Por isso, a rastreabilidade até a fonte original é uma característica importante em pesquisas de risco.

Como o Radar PCC/CV reduz falsos positivos?

O Radar PCC/CV, módulo do Dossiê Compliance da Kronoos, foi desenvolvido para identificar sinalizadores relacionados ao PCC e ao Comando Vermelho em processos judiciais públicos e mídia.

A pesquisa começa pelo CPF ou CNPJ da pessoa ou empresa analisada. A solução realiza a varredura das fontes públicas e identifica informações relacionadas ao escopo do módulo.

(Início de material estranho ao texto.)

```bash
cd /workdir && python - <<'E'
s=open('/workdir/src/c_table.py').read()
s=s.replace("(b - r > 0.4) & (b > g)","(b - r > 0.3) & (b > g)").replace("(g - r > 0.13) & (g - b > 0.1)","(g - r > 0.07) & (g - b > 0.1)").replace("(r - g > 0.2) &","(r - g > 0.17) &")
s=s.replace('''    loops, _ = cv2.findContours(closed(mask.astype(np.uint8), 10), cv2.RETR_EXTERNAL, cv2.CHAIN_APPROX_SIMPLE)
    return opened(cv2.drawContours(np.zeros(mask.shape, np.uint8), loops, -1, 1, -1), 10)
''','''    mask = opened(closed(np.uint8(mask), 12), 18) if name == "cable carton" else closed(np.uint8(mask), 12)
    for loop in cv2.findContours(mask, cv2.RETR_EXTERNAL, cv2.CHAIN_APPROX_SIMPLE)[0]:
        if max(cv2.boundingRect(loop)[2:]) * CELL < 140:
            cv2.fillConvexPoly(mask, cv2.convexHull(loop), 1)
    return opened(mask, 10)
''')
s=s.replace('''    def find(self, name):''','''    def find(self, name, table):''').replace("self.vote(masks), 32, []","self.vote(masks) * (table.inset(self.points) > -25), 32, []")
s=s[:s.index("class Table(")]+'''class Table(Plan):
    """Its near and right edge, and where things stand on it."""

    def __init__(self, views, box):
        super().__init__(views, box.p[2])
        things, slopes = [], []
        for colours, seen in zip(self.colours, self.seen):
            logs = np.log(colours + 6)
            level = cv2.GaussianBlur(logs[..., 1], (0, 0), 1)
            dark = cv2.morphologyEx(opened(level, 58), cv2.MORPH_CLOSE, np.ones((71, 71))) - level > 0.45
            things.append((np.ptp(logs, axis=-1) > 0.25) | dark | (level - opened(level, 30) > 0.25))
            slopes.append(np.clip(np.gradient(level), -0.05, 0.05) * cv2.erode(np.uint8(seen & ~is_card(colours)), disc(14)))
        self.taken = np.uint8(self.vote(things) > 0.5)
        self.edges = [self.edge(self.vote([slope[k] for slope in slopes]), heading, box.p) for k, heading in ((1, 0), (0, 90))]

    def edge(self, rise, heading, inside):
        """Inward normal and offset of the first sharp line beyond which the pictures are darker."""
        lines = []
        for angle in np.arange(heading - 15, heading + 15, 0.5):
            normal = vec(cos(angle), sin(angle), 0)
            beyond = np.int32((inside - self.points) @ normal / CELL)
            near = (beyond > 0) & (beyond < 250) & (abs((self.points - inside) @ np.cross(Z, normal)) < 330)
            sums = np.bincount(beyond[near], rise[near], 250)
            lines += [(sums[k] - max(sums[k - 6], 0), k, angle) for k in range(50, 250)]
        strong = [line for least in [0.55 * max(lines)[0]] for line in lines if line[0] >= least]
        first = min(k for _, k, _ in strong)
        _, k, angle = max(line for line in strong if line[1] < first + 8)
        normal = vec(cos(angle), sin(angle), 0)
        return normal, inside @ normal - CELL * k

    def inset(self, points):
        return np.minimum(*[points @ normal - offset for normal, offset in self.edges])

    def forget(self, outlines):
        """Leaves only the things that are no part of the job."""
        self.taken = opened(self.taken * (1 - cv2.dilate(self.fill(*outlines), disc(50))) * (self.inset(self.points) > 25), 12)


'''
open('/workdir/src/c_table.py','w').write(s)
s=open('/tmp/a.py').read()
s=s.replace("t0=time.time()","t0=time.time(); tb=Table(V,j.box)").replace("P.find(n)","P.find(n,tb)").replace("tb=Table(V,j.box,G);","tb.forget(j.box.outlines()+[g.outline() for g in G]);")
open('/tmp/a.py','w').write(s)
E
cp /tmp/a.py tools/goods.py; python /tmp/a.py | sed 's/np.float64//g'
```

Nos processos, são analisadas informações como capas, movimentações e publicações. Entre os sinalizadores estão menções a organizações criminosas e enquadramentos relacionados à Lei nº 12.850/13.

Depois da identificação, o Radar realiza a validação de identidade, contribuindo para reduzir resultados relacionados a homônimos e outras ocorrências que não correspondam à contraparte pesquisada.

O que acontece quando o Radar encontra um sinalizador?

O resultado é consolidado no Dossiê Compliance, permitindo que o profissional responsável consulte as informações encontradas.

O Radar também oferece rastreabilidade até a fonte original. Dependendo do resultado, podem ser apresentados elementos como número do processo, tribunal e trecho da decisão ou referência à matéria jornalística.

Assim, o analista consegue verificar a informação antes de utilizá-la na avaliação de risco.

A tecnologia elimina completamente os falsos positivos?

Não.

Nenhuma pesquisa deve ser tratada como uma conclusão automática sobre uma pessoa ou empresa.

A tecnologia reduz etapas manuais e utiliza mecanismos de identificação para diminuir a ocorrência de resultados incorretos, mas a análise profissional continua necessária.

O papel do Radar é localizar e organizar informações relevantes para que o responsável pelo Compliance possa verificar o contexto e tomar uma decisão fundamentada.

Como estruturar uma Due Diligence criminal mais segura?

Uma análise consistente combina identificação correta da contraparte, pesquisa em fontes públicas, validação dos resultados e consulta à origem das informações.

Quando a empresa investiga possíveis vínculos com organizações criminosas, uma conclusão equivocada pode gerar consequências jurídicas, comerciais e reputacionais.

A Due Diligence criminal deve, portanto, diferenciar claramente um resultado encontrado de uma conclusão sobre a contraparte.

Conclusão

Os falsos positivos são um dos principais pontos de atenção em pesquisas de antecedentes e análises relacionadas ao risco criminal. Homônimos, pesquisas nominais e informações descontextualizadas podem levar a resultados incorretos.

A utilização de CPF ou CNPJ, validação de identidade, análise contextual e rastreabilidade até a fonte original ajuda a reduzir esse problema.

O Radar PCC/CV aplica esses princípios à pesquisa de processos judiciais públicos e mídia relacionados ao PCC e ao Comando Vermelho. Integrado ao Dossiê Compliance, o módulo identifica sinalizadores, valida a identidade e permite consultar a origem da informação.